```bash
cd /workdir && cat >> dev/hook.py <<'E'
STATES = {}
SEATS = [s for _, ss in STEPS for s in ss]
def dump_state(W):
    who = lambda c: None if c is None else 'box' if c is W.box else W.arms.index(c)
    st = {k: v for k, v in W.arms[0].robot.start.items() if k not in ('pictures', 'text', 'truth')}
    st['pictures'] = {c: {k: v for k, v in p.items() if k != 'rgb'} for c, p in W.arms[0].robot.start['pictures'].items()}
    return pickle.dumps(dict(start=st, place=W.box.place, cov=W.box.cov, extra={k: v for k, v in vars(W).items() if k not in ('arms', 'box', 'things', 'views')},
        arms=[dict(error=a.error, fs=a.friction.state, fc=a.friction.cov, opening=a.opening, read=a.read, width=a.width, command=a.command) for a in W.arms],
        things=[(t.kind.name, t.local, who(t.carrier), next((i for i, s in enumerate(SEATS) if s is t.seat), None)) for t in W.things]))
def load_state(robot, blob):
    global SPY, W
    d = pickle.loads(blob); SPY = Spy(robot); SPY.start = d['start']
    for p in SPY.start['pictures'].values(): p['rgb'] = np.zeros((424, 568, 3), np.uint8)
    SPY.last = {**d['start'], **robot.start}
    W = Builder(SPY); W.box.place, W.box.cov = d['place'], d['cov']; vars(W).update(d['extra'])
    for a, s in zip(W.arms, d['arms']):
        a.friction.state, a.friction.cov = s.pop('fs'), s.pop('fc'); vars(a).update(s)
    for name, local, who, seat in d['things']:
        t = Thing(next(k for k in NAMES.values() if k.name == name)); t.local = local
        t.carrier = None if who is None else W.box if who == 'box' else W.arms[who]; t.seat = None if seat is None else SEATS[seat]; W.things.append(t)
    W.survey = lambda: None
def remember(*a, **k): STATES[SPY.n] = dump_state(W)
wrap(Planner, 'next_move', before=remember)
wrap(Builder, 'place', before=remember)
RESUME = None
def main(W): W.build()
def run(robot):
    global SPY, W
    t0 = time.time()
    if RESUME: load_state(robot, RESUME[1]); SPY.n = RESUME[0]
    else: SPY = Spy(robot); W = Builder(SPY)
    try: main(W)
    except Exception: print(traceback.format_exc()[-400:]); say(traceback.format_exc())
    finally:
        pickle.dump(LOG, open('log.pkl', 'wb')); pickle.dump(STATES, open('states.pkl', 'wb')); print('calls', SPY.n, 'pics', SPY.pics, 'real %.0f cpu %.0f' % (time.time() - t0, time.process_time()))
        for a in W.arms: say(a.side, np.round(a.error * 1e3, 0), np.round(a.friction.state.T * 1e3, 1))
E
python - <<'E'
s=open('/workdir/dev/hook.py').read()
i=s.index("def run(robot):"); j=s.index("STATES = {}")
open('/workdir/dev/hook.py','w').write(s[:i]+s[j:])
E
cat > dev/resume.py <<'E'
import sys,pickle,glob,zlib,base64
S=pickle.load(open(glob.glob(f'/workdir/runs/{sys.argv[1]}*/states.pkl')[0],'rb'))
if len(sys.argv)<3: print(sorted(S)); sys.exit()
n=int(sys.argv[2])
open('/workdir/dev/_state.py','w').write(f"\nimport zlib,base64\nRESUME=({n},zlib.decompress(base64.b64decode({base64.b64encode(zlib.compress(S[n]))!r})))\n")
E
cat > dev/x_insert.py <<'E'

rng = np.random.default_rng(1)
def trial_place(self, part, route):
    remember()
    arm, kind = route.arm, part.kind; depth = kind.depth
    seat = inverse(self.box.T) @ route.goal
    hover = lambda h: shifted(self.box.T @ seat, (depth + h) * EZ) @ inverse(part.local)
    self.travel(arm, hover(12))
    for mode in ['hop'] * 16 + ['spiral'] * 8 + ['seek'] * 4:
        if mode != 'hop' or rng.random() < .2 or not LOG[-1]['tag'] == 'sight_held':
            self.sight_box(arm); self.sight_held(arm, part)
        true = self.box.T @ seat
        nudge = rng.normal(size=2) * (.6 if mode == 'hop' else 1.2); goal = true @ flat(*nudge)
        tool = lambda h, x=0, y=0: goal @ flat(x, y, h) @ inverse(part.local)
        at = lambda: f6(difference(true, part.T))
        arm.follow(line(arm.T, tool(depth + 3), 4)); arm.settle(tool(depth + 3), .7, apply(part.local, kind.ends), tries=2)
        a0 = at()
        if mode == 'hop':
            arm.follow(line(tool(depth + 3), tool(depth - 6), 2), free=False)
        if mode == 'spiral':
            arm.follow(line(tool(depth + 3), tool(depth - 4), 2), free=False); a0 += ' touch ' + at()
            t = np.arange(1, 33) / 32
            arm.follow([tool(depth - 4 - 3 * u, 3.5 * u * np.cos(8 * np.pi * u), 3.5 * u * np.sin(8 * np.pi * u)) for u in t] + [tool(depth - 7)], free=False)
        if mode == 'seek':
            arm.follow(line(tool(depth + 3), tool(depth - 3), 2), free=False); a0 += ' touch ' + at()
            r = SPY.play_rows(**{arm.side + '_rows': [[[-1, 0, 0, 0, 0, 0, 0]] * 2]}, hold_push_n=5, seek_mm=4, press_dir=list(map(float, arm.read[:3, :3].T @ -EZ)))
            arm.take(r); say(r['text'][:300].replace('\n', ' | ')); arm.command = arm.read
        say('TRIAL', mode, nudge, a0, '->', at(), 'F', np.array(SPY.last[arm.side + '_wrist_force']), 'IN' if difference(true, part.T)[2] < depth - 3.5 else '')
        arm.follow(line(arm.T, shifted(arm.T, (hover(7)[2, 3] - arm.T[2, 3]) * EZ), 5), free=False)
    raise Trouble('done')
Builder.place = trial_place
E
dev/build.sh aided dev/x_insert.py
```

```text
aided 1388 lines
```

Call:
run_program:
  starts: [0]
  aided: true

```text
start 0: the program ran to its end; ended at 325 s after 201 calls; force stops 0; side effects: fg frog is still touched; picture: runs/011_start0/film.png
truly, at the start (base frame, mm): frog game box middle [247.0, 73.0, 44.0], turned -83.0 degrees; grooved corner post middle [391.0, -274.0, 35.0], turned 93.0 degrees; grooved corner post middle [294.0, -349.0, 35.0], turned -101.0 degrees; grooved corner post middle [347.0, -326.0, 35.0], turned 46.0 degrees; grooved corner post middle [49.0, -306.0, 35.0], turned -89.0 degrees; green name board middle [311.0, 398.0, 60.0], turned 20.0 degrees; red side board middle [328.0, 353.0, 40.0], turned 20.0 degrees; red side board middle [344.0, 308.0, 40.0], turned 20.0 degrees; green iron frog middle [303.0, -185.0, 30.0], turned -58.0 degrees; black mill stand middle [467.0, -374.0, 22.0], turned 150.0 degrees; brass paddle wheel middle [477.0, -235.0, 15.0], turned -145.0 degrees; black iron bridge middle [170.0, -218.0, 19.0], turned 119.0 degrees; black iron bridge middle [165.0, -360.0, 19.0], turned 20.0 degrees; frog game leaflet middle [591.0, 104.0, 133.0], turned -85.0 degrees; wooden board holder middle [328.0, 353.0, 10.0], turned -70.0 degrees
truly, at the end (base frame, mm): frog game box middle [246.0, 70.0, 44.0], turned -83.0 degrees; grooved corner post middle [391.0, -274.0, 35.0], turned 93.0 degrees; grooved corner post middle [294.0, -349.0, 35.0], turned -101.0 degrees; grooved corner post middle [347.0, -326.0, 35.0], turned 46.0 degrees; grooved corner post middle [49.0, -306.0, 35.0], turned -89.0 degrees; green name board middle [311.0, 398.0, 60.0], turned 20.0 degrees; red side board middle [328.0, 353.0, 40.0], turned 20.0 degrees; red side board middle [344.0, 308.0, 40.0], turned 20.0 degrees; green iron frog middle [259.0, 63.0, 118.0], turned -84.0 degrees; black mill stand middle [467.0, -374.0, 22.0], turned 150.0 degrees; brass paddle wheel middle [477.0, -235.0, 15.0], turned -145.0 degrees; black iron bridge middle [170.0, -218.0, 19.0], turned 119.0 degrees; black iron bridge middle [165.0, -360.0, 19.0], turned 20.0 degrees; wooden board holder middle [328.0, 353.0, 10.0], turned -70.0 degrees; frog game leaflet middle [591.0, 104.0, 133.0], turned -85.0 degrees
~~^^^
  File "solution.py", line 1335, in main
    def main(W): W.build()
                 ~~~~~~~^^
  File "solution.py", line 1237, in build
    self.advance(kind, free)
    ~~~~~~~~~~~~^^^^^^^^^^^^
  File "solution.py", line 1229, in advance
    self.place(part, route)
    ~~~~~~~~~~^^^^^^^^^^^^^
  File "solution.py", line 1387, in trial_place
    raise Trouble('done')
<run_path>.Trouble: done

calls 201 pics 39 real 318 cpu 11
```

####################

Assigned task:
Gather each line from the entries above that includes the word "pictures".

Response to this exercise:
    st = {k: v for k, v in W.arms[0].robot.start.items() if k not in ('pictures', 'text', 'truth')}
    st['pictures'] = {c: {k: v for k, v in p.items() if k != 'rgb'} for c, p in W.arms[0].robot.start['pictures'].items()}
    for p in SPY.start['pictures'].values(): p['rgb'] = np.zeros((424, 568, 3), np.uint8)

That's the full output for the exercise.